Entonces se apagaron las luces, el movimiento se detuvo y también mi conciencia, adentrándome en un ansiado y tranquilizador desvanecimiento.


4. Fin de trayecto

Cuando desperté, no sé cuanto tiempo después, el cálido sol calentaba mi rostro, mas sobretodo mi alma; todo lo sucedido seguro que no había sido más que una funesta, aunque muy vívida, pesadilla.

No me encontraba en ningún tren, sino en la playa. Estaba tendido sobre la arena y no había rastro de ninguno de mis compañeros. Me dirigí con pasos vacilantes hacia mi casa; en el apartadero, claro está, no se encontraba ningún inquietante tren.


Al llegar mis padres me dijeron -¡hijo, suerte que estás bien! Yo no entendí nada.
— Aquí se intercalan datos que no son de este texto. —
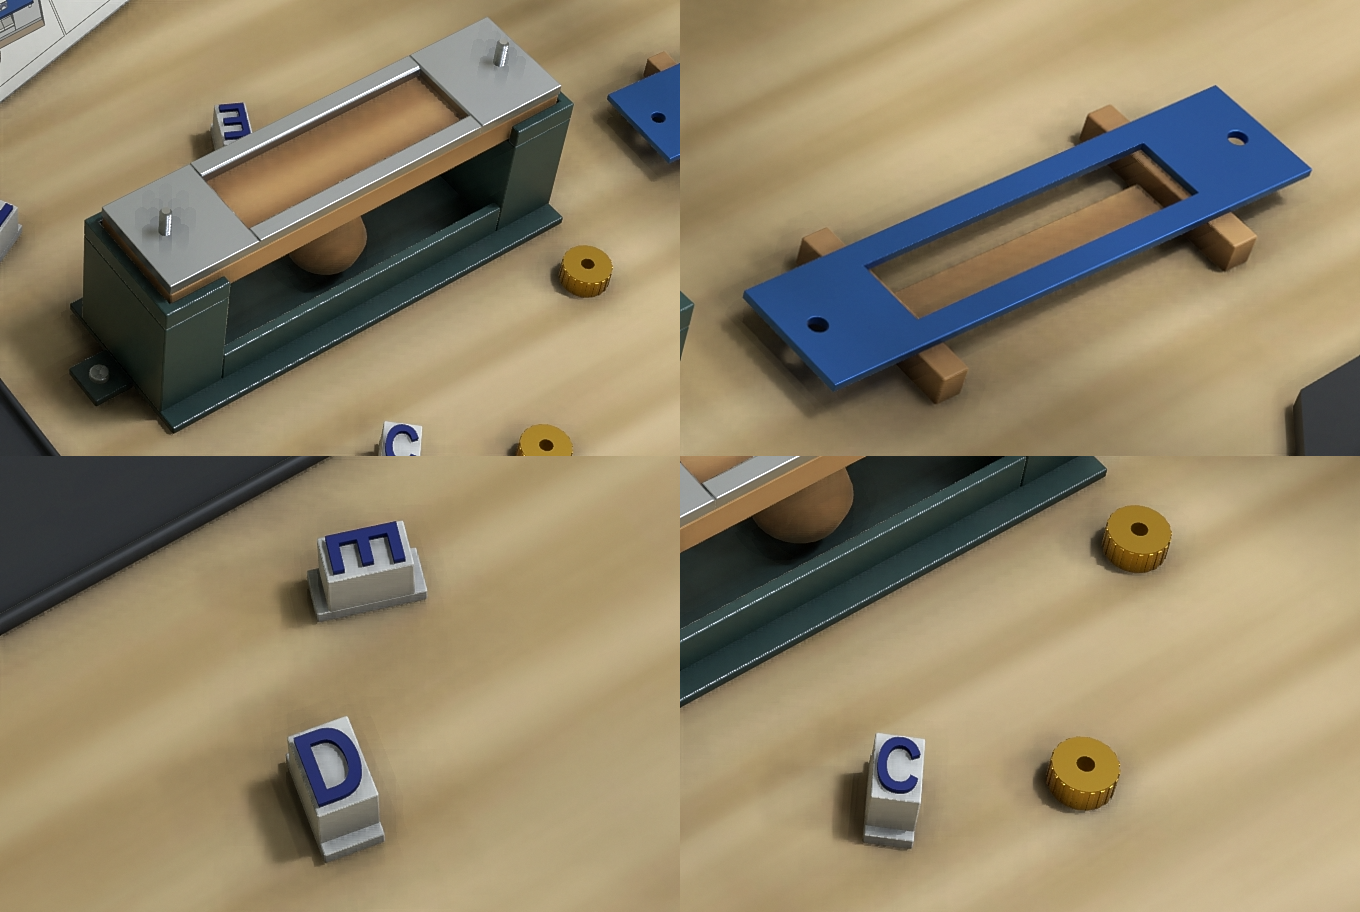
El televisor estaba encendido y las noticias decían que estaban buscando a un grupo de jóvenes desde primera hora de la mañana que habían desaparecido aquella noche.


En ese mismo instante habían descubierto que en un tren averiado dentro de un túnel de una población aledaña a la nuestra había desparramadas por el suelo varias mochilas e incluso bambas que pertenecían a alguno de los desaparecidos.


Una cruel desazón sin nombre recorrió mi espinazo, ¿no estaba tan seguro de que había sido sólo un sueño?

Mis últimos recelos me abandonaron cuando me fijé que en la pared del vagón de cola había poderosas abolladuras, entonces me derrumbé y lloré como un niño.

¡Pues sabía que procedían de los impactos de los objetos que volaron tras mis pobres amigos, justo cuando se cerró aquella espantosa boca con dientes de hierro y una ominosa campanilla de repugnante madera!